Background At present, the incidence of acute myocardial infarction is increasing rapidly in China, while the prevention and treatment of heart failure after myocardial infarction is not optimistic.
Objective To investigate the dynamic changes of serum exosomal microRNA (microRNA, miR)-122 and miR-194 in the early stage of myocardial infarction and provide reference for the early diagnosis of heart failure after myocardial infarction.
Methods From January 2018 to June 2020, 96 patients with acute myocardial infarction admitted to Beijing Daxing District Hospital of Integrated Chinese and Western Medicine were selected. All patients received percutaneous coronary intervention (PCI) treatment, and based on whether heart failure occurred after AMI, they were divided into heart failure after AMI group (n=35) and non-heart failure group (n=61). Reverse transcription polymerase chain reaction (RT-PCR) was used to detect and compare the levels of serum miR-122, miR-194 and Precursor (N-terminal pro-brain natriuretic peptide, NT-proBNP) concentration in the venous blood of the two groups at 1 h, 12 h, 20 h, 24 h and 48 h after onset, and Pearson correlation was used to analyze the correlation between serum miR-122, miR-194 levels and NT-proBNP concentration.

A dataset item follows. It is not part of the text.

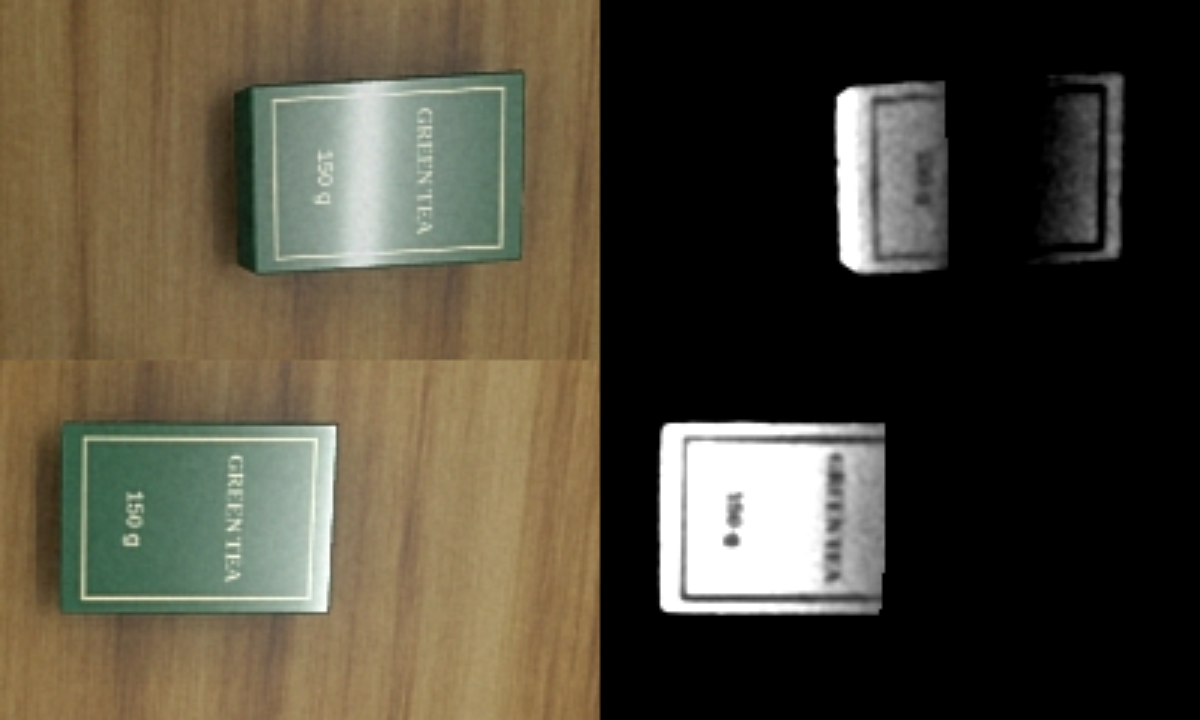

The receiver operating characteristic curve (ROC) was used to analyze the diagnostic value of miR-122 and miR-194 expression levels at each time point in patients with heart failure.
Results Overall analysis (two factor repeated measurement analysis of variance) revealed that there were statistically significant differences in indexes, time and interaction between the groups (P<0.05). The venous blood serum NT-proBNP concentration and miR-194 level of the two groups increased at 1 h, 12 h, 20 h, 24 h and 48 h after the onset, and then decreased, and peaked at 24 h after onset; The level of miR-122 showed a trend of first decrease and then increase, and the relative expression level was the lowest at 24 h after the onset. Except for the time point of 1 h after operation, the serum NT-proBNP concentration and miR-194 level in the heart failure after AMI group were higher than that of the non-heart failure at each time point, while the miR-122 level was lower than that of the non-heart failure group (P<0.05). Pearson correlation analysis showed that serum miR-122 expression level was negatively correlated with NT-proBNP (r=-0.667, P=0.012), and serum miR-194 expression level was positively correlated with NT-proBNP (r=0.854, P=0.004). The results of ROC analysis showed that, except for the time point of 1 h after operation, the miR-122 and miR-194 levels in patients with AMI showed a better diagnostic value for heart failure at other time points, with the highest diagnostic value at 12 h, and the area under the ROC curve was 0.941 (95% CI: 0.901 - 0.965) and 0.867 (95% CI: 0.829 - 0.906), respectively.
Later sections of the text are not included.